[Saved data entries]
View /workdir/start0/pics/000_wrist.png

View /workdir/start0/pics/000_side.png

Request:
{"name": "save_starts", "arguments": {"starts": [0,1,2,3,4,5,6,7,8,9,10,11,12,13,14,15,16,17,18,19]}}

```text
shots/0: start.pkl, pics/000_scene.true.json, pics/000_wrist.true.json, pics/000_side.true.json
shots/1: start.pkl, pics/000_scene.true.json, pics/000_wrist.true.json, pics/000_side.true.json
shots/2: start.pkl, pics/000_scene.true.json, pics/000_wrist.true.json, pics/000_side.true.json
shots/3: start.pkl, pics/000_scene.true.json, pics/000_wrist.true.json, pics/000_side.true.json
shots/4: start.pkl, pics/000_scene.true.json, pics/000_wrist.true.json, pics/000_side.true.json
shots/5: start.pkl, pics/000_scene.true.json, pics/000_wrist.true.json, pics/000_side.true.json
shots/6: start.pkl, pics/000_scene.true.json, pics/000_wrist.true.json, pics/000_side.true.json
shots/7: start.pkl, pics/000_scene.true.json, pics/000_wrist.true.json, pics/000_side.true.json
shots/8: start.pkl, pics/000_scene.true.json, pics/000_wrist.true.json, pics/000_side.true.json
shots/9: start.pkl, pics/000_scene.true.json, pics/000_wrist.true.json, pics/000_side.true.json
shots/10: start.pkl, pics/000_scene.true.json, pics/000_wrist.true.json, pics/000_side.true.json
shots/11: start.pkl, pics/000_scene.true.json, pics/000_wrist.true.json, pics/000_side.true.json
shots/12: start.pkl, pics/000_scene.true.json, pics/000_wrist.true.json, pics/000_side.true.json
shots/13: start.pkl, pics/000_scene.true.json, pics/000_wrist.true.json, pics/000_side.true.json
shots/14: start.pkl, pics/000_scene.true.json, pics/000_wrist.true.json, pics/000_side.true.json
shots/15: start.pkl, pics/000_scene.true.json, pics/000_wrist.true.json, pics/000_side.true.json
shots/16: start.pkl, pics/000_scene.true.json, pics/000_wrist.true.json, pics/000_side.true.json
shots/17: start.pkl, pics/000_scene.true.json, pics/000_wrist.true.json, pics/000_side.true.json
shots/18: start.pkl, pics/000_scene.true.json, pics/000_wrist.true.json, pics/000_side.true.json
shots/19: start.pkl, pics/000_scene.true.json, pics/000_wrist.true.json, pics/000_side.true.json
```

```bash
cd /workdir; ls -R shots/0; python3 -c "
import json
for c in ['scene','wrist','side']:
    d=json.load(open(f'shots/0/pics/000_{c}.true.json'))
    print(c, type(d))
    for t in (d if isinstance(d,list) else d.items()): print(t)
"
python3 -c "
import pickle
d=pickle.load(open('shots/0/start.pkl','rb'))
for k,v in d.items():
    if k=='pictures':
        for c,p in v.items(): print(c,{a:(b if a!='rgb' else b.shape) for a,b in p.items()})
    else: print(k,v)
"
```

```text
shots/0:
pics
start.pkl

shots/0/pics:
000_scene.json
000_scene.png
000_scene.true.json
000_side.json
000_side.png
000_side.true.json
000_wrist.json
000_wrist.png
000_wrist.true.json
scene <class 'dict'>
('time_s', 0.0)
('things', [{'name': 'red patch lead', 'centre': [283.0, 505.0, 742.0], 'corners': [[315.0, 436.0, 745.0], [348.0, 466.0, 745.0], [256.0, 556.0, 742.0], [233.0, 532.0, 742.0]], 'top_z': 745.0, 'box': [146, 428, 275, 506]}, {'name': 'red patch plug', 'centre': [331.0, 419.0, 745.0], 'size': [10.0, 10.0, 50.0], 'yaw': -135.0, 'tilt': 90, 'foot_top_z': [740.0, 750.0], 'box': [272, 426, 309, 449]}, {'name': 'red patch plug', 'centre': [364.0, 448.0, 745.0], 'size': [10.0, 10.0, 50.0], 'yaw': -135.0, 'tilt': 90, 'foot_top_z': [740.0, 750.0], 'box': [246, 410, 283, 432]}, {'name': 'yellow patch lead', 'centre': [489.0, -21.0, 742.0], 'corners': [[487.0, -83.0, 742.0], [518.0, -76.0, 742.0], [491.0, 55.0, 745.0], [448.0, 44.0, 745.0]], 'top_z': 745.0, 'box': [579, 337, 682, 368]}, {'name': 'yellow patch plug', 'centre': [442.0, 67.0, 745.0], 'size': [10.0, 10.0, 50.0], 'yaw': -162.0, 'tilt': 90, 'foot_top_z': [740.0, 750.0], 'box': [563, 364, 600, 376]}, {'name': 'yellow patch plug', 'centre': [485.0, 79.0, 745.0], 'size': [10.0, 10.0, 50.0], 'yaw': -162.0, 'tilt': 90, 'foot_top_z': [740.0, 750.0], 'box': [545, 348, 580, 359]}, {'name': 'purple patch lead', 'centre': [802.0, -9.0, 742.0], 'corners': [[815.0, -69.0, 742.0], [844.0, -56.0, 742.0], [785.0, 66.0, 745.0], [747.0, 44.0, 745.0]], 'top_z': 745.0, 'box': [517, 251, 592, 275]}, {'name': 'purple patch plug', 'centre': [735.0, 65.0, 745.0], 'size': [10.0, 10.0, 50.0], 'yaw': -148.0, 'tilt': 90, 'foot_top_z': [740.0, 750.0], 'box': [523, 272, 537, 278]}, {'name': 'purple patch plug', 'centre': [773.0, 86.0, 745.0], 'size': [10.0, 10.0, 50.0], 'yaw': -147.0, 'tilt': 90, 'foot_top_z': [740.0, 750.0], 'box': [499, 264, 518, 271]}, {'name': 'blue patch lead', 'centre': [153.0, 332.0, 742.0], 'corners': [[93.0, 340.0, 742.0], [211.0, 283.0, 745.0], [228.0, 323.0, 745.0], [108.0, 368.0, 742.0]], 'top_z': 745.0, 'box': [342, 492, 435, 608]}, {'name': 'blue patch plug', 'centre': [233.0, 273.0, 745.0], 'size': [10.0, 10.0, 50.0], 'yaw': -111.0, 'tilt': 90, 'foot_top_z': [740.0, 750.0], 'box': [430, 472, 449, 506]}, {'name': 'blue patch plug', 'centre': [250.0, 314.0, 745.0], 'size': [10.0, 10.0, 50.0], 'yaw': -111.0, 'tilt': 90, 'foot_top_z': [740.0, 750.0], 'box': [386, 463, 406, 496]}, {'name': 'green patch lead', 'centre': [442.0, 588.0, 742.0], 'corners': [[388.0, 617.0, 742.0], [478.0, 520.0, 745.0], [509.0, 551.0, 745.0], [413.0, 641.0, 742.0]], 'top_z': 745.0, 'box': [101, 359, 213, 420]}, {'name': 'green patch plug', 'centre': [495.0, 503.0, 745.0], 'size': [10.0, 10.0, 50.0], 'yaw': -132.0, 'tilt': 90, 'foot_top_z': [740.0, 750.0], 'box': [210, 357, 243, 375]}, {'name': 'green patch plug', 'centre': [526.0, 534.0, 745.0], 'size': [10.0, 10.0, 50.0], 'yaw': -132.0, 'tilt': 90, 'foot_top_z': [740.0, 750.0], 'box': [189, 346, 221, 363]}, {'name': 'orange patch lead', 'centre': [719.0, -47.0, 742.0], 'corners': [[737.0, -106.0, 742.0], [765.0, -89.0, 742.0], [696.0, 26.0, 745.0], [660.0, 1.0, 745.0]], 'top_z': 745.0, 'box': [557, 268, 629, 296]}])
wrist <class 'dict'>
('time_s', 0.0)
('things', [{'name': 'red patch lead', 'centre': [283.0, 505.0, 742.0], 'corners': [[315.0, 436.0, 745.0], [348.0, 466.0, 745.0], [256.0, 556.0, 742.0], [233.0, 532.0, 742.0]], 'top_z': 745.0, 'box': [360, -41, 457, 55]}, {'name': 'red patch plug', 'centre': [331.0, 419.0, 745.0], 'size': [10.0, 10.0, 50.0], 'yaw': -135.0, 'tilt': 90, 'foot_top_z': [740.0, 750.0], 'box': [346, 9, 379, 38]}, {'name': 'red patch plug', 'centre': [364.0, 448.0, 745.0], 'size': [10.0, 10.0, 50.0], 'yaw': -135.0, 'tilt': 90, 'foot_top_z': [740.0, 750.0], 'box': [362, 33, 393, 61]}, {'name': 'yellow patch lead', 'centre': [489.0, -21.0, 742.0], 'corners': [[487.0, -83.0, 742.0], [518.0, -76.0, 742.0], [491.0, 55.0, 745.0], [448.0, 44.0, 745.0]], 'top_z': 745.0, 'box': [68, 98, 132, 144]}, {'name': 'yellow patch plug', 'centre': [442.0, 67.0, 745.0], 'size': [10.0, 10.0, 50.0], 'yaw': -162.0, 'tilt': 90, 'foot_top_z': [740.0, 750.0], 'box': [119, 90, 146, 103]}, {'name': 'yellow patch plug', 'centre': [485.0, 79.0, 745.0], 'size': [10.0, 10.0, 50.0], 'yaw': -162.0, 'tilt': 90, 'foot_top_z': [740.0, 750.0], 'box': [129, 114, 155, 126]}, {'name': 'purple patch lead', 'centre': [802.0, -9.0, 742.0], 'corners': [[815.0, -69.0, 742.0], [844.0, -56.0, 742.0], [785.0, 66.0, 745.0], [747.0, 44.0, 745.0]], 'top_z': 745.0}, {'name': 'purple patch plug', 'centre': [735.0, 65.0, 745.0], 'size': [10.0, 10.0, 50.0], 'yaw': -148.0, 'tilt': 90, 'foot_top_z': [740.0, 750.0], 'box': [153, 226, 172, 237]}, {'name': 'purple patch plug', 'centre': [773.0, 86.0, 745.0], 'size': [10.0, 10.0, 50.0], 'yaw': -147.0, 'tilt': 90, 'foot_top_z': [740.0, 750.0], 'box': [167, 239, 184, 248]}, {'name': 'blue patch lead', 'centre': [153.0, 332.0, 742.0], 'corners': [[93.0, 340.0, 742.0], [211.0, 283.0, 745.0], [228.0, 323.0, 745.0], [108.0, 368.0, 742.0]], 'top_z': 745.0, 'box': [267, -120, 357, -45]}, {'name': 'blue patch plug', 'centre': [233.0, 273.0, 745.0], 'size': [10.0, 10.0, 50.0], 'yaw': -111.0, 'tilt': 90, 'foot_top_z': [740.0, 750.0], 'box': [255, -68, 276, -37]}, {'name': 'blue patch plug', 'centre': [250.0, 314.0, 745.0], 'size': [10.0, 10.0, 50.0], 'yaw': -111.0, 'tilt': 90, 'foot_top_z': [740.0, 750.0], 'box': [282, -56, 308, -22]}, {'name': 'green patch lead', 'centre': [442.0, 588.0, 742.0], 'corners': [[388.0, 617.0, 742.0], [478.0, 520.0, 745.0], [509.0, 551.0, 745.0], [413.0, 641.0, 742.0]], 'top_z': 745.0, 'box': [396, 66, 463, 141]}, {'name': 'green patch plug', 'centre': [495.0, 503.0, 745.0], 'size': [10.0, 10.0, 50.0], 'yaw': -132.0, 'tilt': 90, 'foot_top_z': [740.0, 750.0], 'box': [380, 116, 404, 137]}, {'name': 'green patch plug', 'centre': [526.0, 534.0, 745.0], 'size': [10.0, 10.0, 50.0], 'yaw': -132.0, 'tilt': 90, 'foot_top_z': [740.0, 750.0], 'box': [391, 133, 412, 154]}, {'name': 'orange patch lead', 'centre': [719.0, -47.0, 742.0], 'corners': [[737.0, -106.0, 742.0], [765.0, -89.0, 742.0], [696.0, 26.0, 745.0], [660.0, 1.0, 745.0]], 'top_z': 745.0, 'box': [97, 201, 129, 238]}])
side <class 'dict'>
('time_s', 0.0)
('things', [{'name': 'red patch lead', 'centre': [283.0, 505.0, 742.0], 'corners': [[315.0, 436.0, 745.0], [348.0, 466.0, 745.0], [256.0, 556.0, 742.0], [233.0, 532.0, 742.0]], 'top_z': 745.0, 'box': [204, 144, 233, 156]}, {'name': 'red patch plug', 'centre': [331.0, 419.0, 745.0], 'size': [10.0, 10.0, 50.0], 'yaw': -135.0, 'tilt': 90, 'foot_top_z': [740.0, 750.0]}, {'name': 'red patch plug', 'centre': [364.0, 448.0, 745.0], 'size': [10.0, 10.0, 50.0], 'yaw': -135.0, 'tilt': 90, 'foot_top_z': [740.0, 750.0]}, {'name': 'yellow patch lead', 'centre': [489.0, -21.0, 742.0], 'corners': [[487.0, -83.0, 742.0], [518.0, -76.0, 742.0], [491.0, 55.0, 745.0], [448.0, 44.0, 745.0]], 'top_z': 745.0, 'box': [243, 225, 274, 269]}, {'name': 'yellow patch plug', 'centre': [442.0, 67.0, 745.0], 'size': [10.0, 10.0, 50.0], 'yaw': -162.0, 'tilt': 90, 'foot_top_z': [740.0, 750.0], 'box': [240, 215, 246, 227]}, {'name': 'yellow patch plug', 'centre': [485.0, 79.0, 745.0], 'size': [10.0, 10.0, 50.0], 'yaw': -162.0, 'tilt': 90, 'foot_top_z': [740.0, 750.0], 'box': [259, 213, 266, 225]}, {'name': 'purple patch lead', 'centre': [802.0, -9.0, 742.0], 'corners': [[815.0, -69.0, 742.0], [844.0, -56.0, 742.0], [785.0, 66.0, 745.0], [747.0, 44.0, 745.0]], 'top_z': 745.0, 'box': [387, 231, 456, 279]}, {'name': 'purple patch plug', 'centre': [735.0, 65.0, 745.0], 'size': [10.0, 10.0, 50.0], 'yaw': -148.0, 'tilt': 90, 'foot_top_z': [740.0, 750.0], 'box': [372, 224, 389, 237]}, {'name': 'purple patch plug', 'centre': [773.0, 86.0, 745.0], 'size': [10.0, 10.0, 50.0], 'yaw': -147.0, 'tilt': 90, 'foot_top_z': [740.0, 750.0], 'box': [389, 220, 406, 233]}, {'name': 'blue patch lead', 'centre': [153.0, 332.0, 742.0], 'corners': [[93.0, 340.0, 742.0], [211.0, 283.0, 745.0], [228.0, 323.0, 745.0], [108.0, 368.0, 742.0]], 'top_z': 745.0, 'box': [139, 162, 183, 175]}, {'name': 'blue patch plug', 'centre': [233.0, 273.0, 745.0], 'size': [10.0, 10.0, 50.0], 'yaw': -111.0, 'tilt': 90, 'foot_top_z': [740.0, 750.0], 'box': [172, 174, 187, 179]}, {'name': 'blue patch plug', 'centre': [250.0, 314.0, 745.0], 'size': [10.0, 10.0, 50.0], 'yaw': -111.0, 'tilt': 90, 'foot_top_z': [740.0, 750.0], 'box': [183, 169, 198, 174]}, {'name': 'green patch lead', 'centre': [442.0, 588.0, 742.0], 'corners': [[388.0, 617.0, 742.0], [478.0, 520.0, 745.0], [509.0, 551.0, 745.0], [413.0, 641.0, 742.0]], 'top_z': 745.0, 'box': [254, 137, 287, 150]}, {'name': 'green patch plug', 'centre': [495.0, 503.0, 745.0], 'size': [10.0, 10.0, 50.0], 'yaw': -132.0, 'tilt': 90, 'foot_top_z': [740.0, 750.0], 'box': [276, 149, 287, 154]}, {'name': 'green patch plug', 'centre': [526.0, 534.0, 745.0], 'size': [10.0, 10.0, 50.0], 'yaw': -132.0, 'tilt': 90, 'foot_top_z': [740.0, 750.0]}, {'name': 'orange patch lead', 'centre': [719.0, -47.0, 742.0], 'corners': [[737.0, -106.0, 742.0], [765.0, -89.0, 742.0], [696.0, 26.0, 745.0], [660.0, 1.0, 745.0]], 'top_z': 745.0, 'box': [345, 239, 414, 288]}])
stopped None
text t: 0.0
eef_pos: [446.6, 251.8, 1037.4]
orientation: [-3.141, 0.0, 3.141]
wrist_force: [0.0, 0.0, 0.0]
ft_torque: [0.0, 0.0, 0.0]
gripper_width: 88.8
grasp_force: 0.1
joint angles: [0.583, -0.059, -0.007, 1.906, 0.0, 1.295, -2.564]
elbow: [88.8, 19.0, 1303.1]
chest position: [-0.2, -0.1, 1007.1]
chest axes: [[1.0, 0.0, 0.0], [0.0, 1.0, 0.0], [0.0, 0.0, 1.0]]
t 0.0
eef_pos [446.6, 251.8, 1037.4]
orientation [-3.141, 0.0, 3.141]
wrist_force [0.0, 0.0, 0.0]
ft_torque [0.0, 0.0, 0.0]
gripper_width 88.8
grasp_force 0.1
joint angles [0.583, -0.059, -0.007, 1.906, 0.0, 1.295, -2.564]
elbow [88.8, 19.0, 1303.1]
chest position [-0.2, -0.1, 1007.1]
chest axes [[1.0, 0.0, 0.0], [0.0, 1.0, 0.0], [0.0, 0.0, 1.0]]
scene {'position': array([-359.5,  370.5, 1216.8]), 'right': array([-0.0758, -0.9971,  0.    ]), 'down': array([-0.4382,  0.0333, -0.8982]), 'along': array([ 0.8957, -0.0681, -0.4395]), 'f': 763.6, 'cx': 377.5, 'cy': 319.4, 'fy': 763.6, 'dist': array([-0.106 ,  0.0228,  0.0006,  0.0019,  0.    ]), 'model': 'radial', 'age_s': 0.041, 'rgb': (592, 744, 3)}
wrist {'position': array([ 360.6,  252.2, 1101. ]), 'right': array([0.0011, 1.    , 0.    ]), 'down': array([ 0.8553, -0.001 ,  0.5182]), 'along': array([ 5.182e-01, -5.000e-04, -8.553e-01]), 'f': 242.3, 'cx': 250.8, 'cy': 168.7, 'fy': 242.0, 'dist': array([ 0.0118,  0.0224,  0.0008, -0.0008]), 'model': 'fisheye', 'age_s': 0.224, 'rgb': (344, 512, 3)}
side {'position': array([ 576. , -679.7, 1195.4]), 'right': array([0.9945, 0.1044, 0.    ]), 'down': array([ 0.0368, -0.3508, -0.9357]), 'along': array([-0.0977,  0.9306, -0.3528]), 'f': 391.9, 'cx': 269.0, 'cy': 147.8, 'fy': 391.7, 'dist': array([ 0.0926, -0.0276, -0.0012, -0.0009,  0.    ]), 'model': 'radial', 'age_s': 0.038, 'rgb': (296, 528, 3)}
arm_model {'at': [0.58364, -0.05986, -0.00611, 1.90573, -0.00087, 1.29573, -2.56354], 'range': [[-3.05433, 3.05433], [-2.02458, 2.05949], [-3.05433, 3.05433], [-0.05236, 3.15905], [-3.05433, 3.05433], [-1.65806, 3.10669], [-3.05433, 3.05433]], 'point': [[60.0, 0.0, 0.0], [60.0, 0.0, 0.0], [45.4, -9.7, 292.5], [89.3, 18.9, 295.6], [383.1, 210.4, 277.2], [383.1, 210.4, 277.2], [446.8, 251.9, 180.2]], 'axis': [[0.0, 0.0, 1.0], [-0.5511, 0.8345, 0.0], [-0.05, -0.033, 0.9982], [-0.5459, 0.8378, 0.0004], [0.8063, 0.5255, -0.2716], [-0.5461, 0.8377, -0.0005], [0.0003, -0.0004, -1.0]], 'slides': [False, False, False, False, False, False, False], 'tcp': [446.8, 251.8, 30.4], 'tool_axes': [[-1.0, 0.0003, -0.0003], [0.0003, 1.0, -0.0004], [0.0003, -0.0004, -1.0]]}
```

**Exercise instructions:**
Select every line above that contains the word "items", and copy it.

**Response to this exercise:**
    for t in (d if isinstance(d,list) else d.items()): print(t)
for k,v in d.items():
        for c,p in v.items(): print(c,{a:(b if a!='rgb' else b.shape) for a,b in p.items()})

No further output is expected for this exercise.